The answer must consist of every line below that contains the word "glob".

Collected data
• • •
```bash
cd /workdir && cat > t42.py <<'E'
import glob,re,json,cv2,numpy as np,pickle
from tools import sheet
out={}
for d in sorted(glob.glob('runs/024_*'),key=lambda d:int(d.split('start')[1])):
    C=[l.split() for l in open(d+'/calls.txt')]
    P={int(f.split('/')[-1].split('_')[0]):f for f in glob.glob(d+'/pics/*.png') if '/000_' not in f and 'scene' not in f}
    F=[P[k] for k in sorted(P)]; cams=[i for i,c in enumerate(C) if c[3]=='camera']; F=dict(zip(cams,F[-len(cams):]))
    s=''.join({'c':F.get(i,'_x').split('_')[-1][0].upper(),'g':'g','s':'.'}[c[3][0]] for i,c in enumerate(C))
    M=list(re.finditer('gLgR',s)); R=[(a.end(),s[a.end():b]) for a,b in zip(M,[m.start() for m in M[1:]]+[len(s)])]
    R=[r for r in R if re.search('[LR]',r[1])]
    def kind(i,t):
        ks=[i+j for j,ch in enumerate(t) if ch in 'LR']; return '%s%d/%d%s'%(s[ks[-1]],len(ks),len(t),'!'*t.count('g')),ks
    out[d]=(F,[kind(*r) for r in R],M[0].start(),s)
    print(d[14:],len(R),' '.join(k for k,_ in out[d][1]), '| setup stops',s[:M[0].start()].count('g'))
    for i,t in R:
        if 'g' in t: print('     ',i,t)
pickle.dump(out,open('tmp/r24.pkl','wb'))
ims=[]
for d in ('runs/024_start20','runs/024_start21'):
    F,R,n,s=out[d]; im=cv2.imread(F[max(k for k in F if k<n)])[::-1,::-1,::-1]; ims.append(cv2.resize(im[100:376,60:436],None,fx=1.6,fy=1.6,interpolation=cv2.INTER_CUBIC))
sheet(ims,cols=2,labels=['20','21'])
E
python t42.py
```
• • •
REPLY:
import glob,re,json,cv2,numpy as np,pickle
for d in sorted(glob.glob('runs/024_*'),key=lambda d:int(d.split('start')[1])):
    P={int(f.split('/')[-1].split('_')[0]):f for f in glob.glob(d+'/pics/*.png') if '/000_' not in f and 'scene' not in f}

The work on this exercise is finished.